Ja, het is nu namelijk een groep. Werd de wanstaltig slecht geproduceerde black metal op het debuut nog gespeeld door n man, nu zijn er vier mensen verantwoordelijk. Het grootste voordeel is dat er nu een echte drummer is, want dat was toch wel het meest storende op het debuut. De band is er dan ook zeker op vooruit gegaan. De zeven eigen composities (plus een cover van Behemoth) mogen er best zijn en er wordt zelfs heel behoorlijk gespeeld. Bandleider St.Julius stapelt geen lagen Casio keyboards meer op elkaar, maar hij laat de gitaren spreken. Dat leidt tot prima nummers als het kletterende Nihil Versus Dei en het snelle titelnummer.
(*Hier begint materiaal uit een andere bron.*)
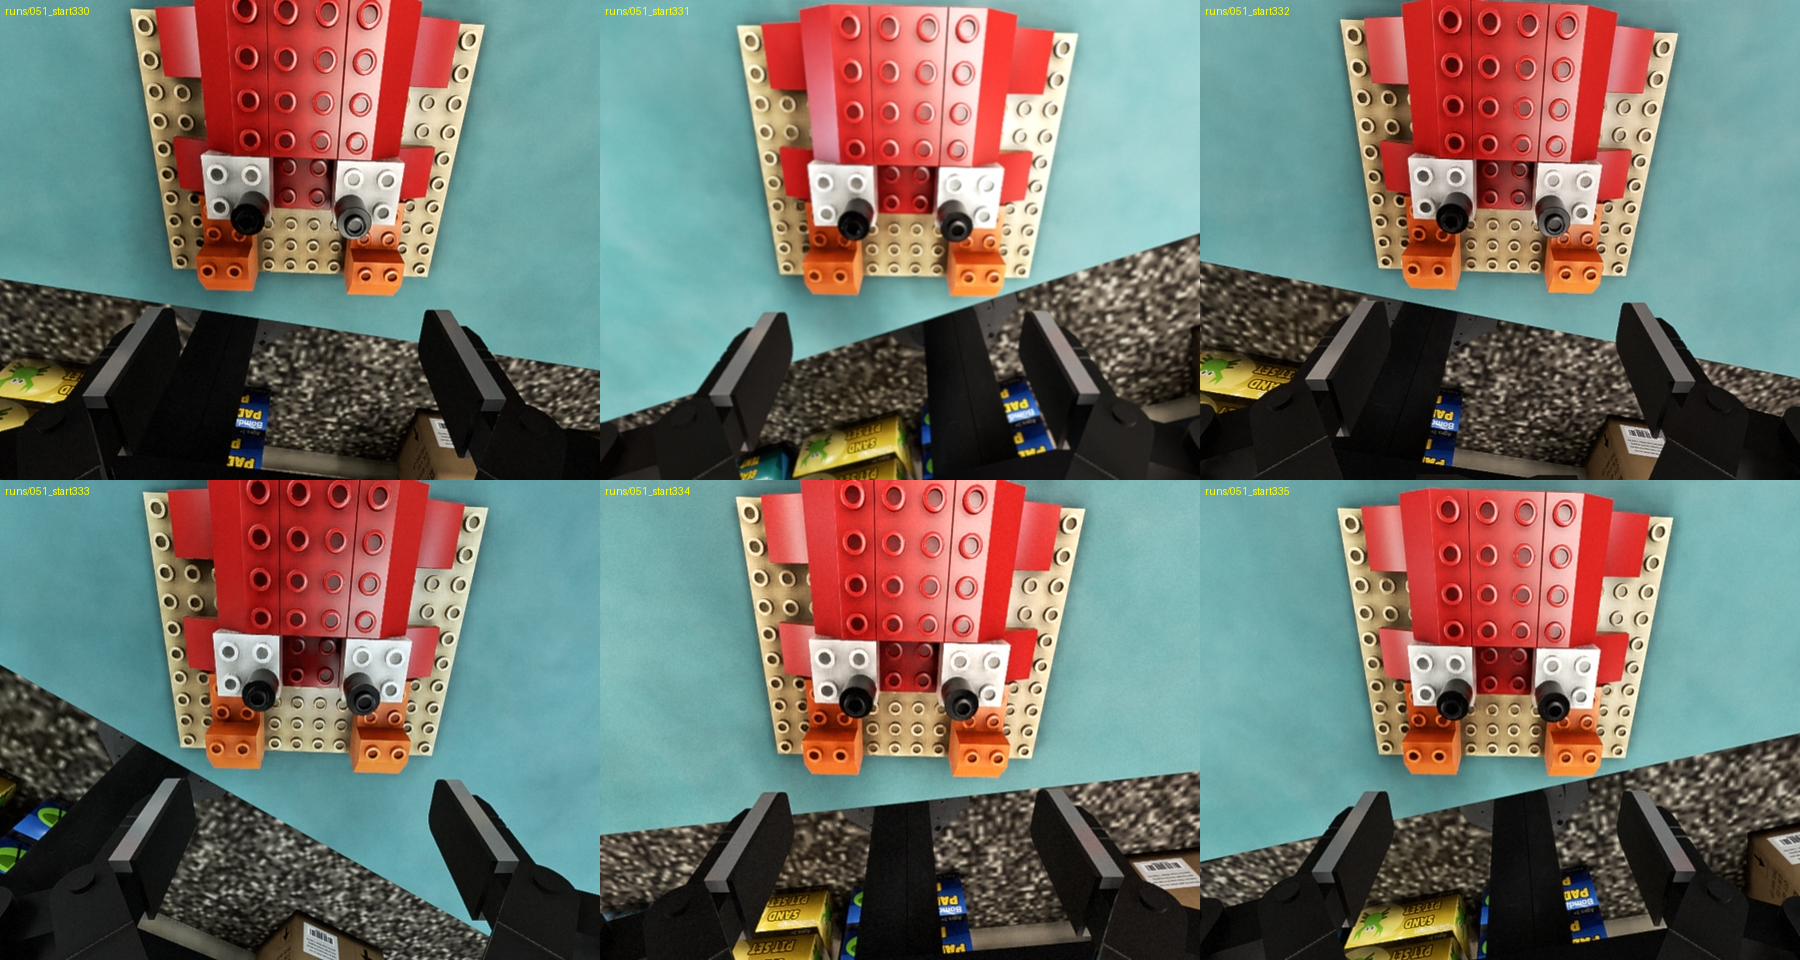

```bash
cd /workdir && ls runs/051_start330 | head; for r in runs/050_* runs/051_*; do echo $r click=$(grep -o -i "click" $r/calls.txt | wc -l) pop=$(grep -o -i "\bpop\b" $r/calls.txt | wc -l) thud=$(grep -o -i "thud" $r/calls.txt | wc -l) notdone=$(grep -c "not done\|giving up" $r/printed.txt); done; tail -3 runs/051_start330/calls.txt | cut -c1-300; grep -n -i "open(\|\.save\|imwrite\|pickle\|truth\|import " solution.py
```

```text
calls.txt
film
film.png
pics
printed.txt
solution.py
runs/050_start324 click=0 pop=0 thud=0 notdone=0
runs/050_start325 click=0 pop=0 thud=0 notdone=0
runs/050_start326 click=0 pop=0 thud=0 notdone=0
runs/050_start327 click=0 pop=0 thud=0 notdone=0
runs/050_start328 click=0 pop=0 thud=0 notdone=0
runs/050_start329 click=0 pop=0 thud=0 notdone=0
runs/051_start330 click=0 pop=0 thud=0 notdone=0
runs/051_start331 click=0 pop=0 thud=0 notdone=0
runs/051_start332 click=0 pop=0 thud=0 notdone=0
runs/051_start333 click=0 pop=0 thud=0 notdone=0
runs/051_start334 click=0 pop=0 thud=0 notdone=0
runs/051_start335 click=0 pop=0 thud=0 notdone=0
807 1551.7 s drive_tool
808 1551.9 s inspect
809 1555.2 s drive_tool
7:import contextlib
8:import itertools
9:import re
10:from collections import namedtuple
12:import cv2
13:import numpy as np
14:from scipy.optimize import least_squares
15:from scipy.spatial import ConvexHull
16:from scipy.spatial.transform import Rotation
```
Toch is dit geen wereldplaat. Daarvoor is de muziek te gewoontjes. De platgetreden paden van Cradle Of Filth, Dimmu Borgir en de (oude) Nokturnal Mortum worden ook hier gevolgd en dat leidt tot verveling. De muziek klinkt gelukkig wel ruig dankzij de rauwe productie, maar het geheel is net wat te plat. Het ontbreekt de muziek aan diepgang, waardoor de plaat na een paar luisterbeurten waarschijnlijk al in de kast belandt. Dat wil verder niet zeggen dat liefhebbers van degelijke melodieuze black metal hier geen plezier aan kunnen beleven, want er is hoorbaar tijd en aandacht aan besteed. Toch mag je na vier albums wel wat meer verwachten.
De cd is dus een hele verbetering ten opzichte van het oude werk, maar spetterend en spannend is het nog steeds allemaal niet. Een paar goede nummers, maar vooral voortkabbelende middelmaat is het resultaat. Het prima hoesje verdient dan wel weer pluspunten.
Tracklist:
1. Bloodfall Of Flesh
2. Nihil Versus Dei
3. Ego Sum Lead
4. Arachnophobia
5. Petrified Mirk
6. Mensis Of Mind
7. Triumphator
8. Chant For Eschaton 2000 (Behemoth Cover)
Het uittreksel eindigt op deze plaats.